December 15, 2017 - March 18, 2018

Beili Liu, Lure/Krakow, 2017, installation, courtesy of the Artist

Beili Liu, Lure/Krakow, 2017, installation, courtesy of the Artist

COMMUNICATING VESSELS

Featured artists: Karolina Breguła, Agata Ingarden, Jacek Tylicki, Semâ Bekirovic, Matthijs Bosman, Matthew Buckingham, Anetta Mona Chişa & Lucia Tkáčova, VALIE EXPORT, Anya Gallaccio, Lotte Geeven, Beili Liu, Dane Mitchell, Barbara Visser

Curators: Anna Lebensztejn, Kinga Olesiejuk

Opening: Friday, December 15th, 6 p.m.

 

Communicating Vessels revolve around objects and installations constructed as either processes or events. They do not entirely belong to the non-material domain, nor do they fit the stereotypical image of a fixed piece of art. Life cycles of such works are dependent on properties of fragile and volatile substances as well as on external factors affecting them. Still, their passing and change do not mean loss, for depletion, decay and death are followed by growth, restoration and rebirth.

The exhibition’s title draws on the mechanisms of physics, which become a point of reference when depicting the characteristics of process-oriented artworks. These, making use of materials susceptible to transformations, act like liquids contained in communicating vessel systems: under certain circumstances their matter begins to circulate, takes forms different from the original ones, yet their essence remains unchanged. Shifts inside the system result from a bundle of factors, and relationships are established on many levels: both within one piece, with its specific physical qualities, and where the work interfaces with its environment, viewers, creators, or with other pieces.

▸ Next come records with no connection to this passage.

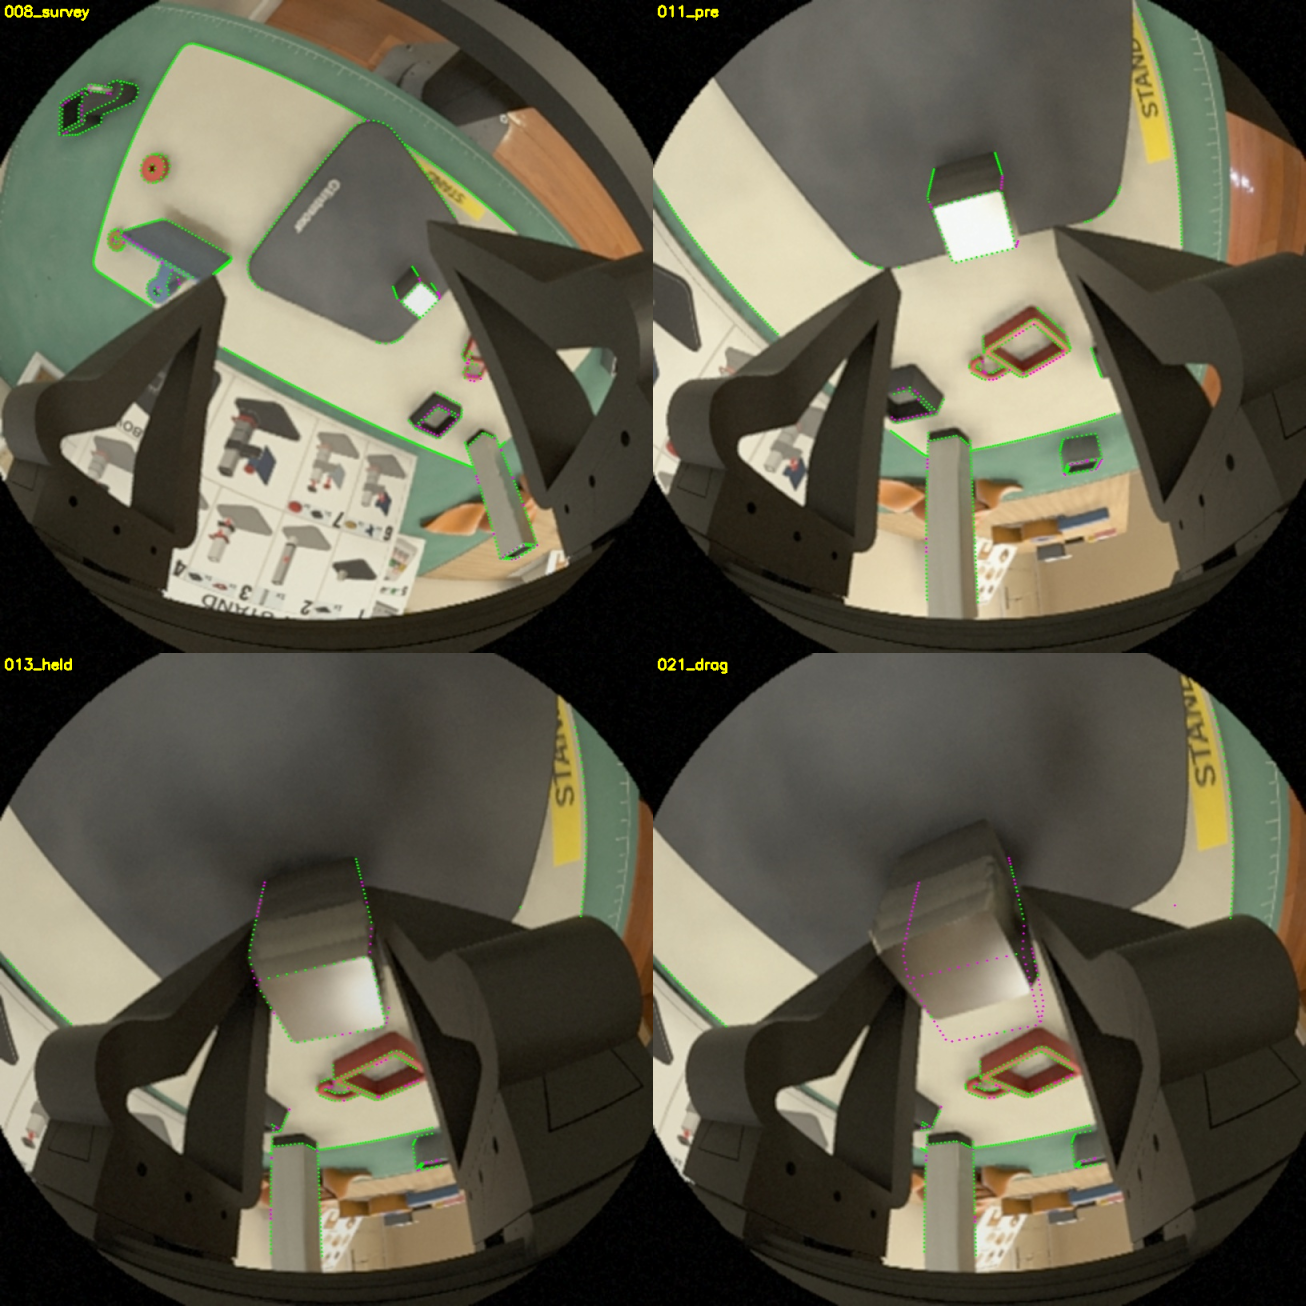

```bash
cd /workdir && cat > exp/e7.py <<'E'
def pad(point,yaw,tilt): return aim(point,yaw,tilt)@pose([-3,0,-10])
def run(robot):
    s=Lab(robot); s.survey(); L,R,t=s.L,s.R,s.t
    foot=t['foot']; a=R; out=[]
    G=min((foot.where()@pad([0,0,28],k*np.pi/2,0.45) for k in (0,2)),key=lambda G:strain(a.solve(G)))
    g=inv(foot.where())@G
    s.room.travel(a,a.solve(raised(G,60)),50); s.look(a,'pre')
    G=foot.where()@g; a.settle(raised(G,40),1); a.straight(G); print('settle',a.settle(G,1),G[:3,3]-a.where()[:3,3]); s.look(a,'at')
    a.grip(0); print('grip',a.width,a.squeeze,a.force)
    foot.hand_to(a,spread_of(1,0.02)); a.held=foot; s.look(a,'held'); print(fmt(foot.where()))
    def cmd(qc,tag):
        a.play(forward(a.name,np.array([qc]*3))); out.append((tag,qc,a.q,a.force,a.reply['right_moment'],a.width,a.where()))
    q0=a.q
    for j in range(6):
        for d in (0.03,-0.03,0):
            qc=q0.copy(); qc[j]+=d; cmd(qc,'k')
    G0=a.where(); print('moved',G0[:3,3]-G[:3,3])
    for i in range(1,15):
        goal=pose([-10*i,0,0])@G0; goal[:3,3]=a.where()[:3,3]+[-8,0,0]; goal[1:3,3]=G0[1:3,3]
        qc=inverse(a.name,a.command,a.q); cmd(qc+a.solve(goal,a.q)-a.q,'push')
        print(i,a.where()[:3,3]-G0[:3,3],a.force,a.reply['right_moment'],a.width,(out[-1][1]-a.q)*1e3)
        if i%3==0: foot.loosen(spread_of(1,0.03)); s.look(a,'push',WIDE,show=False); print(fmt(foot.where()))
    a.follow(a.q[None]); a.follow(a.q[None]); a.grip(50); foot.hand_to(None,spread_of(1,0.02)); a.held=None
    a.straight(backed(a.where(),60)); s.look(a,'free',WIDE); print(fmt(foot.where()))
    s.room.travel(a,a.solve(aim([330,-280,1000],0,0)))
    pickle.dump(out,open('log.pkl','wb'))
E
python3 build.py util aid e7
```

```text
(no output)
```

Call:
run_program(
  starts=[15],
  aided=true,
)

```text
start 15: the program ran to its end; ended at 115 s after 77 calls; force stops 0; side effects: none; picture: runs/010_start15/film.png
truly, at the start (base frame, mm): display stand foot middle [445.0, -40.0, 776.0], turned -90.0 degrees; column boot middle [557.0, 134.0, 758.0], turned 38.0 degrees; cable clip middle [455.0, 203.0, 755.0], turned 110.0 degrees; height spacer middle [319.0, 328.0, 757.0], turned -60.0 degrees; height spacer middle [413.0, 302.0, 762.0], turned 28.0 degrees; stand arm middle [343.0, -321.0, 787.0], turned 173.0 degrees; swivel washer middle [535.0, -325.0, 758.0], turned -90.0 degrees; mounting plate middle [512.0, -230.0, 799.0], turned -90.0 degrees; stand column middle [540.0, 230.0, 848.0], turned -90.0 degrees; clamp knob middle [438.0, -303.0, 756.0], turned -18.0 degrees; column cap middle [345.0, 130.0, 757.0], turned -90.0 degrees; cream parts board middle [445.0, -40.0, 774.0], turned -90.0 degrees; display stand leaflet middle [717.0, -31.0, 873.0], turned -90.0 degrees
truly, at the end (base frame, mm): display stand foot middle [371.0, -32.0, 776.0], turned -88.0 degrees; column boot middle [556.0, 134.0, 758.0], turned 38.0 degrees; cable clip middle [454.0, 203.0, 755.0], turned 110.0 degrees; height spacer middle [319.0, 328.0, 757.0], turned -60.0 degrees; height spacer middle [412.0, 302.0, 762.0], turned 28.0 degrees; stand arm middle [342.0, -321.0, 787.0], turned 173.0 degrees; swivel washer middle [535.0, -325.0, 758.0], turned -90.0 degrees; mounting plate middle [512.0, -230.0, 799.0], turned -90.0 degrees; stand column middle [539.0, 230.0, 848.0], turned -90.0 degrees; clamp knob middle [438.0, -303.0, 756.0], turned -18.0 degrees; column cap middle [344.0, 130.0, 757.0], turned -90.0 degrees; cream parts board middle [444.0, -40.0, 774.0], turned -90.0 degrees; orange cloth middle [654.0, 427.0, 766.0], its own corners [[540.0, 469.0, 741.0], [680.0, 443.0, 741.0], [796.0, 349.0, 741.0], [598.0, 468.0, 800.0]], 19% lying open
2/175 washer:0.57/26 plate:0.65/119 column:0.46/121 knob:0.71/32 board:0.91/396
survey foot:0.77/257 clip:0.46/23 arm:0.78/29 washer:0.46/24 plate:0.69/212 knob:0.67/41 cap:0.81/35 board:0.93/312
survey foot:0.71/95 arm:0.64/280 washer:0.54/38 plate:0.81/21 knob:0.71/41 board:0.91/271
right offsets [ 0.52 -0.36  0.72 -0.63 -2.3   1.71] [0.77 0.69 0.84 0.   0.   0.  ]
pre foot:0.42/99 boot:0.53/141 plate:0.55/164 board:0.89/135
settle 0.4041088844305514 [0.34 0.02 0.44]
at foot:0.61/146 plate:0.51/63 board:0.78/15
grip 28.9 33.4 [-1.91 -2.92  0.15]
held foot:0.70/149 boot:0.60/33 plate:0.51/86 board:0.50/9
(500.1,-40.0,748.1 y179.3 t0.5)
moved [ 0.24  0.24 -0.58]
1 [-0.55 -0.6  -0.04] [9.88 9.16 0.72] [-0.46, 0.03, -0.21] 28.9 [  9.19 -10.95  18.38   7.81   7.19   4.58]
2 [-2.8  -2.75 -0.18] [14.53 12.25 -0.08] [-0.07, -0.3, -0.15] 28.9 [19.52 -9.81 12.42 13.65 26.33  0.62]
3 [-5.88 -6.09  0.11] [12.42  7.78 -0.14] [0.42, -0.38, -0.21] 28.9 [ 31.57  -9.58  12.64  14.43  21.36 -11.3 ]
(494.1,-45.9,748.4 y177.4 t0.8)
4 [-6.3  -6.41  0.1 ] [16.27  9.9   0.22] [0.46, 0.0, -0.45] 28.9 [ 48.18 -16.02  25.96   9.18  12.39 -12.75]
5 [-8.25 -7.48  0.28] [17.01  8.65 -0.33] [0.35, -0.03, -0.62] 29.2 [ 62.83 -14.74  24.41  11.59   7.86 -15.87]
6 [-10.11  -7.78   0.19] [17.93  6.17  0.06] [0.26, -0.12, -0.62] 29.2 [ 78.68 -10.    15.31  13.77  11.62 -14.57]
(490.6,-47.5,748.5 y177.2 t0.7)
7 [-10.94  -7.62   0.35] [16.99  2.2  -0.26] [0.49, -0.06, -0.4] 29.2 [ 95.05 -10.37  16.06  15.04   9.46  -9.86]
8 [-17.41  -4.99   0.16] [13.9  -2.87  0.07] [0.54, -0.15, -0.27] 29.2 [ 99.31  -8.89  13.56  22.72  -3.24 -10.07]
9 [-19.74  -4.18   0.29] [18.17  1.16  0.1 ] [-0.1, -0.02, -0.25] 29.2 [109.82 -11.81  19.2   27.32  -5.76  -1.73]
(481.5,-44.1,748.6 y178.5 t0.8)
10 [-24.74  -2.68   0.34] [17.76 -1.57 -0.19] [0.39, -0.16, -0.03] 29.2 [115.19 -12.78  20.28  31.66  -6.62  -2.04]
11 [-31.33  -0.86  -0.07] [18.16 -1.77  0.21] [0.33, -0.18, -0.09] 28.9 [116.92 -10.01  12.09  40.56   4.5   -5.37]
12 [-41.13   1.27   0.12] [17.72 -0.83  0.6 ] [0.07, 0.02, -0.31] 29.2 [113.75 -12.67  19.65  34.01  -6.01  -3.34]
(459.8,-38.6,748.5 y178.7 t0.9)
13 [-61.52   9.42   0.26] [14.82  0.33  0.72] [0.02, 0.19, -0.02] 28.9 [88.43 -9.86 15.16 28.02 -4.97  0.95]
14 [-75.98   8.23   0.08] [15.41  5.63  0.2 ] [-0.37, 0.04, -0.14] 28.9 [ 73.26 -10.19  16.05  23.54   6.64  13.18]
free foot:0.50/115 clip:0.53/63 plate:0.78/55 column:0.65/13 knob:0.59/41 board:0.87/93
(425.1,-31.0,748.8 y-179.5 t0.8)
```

Intensity of flows is most apparent in works made of impermanent substances, where change is due to their inherent features and outside influence. Such pieces fulfil various strategies of interaction with unstable matter, either being subjected to the laws of physicality or overcoming them. Some works fade, which is observable in the shorter or longer run. Several hundred blood-red Gerbera flowers constituting Anya Gallaccio’s Preserve ‘Beauty’ slowly wither and pale. The mythical Copenhagen’s founder’s likeness displayed by Matthew Buckingham burns out gradually (Image of Absalon to Be Projected Until It Vanishes). Dane Mitchell’s installation All Whatness Is Wetness, based on evaporation of water and on the rules of homoeopathy, affects caramel-made sculptures by Agata Ingarden: by plasticising them it entails the risk of their transformation. But to transition into another state is never an irretrievable loss; rather, it is just a stage in the works’ cycle of disappearance and return symbolically commented on by VALIE EXPORT’s Fragmente der Bilder einer Berührung, an installation looped in mechanically repetitive motion.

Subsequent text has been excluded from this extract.